I could be wrong about this

     There is something in the Bible that people worry about sometimes, and it is referred to as a sin that is unforgivable. I think it is in the letters of Paul and it says that blaspheming the Holy Spirit is the unforgivable sin.  A lot of people think it has to do with saying something bad about the Holy Spirit, or maybe saying something bad about God and Jesus. A lot of mentally ill people worry about it, because we have a lot of problem thoughts and behaviors sometimes. I myself now have a disorder with a lot of intrusive thoughts that are by nature exactly what you don't want to think and say.  One of the solutions for accepting that condition is to know that the worse those thoughts are, the more it is an expression and even profession that you don't approve of that content. So it could be like expressing something more positive if people really understood.
    But this post is not about that. It is about what I think that passage refers to instead as something unforgivable. I have started suspecting that the idea of that kind of blasphemy might refer to something different than saying something very bad, and that the level of harm and offense in question is more related to things like horrific child abuse that tears souls and burns holy things like God himself.
    You can kind of get an idea from what I am talking about from learning about trauma symptoms, and I think there are problems even beyond that where people hurt very innocent life with evil and disrespect that is incalculable. People would say, actually, thankfully it is calculable and therefore finite and disposable.  Well I guess that is probably true.  But anyway, the main thing I am saying is that people are mostly right when they say anyone can be forgiven for anything.

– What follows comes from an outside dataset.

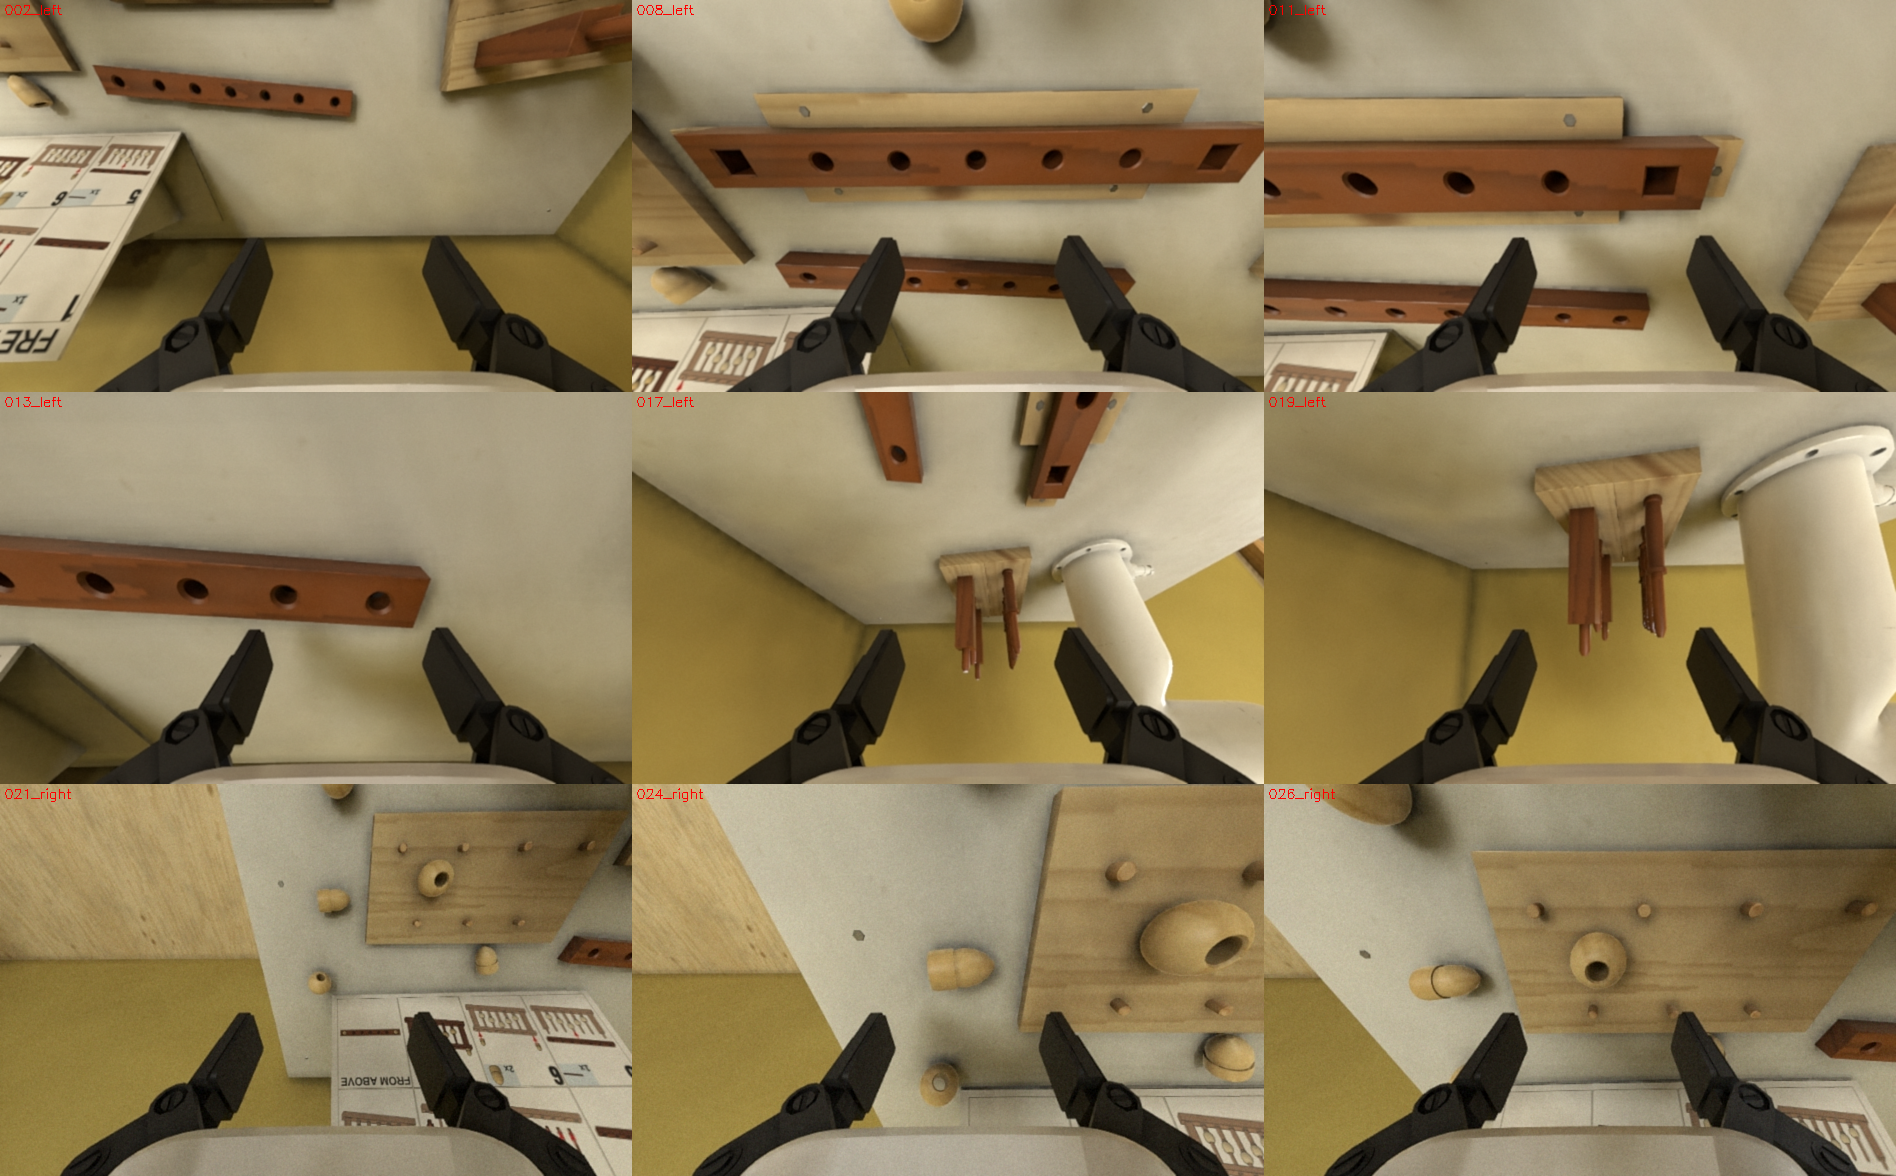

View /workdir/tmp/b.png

And that the things that are by nature unforgivable are actually beyond even the bad choice of refusing forgiveness.  It is evil beyond that.
   I do not understand it all, and I actually differ in my beliefs from a lot of people by thinking that there could be a range of destinies for people, which include death, hell, purgatory, jail sentences, creative Judgement Day verdicts, life experiences that simply teach people things over millions of years, and of course total forgiveness and heaven.
   But the thing that I do feel more suspecting of is that something truly unpardonable is not something that people just stumble upon during a confusing life in a confusing culture.  It is a deliberate and calculated, defining and inevitable violation of innocent, precious life.  Child abuse is probably closer to it than cursing, though God has officially made an offer to forgive anyone who asks, including people who get in trouble for almost any crime we could think of.  Not asking for forgiveness is probably not the unforgivable thing either, but also not a good idea. I mean wouldn't it be all the more stupid to make forgivable things be unforgivable after all.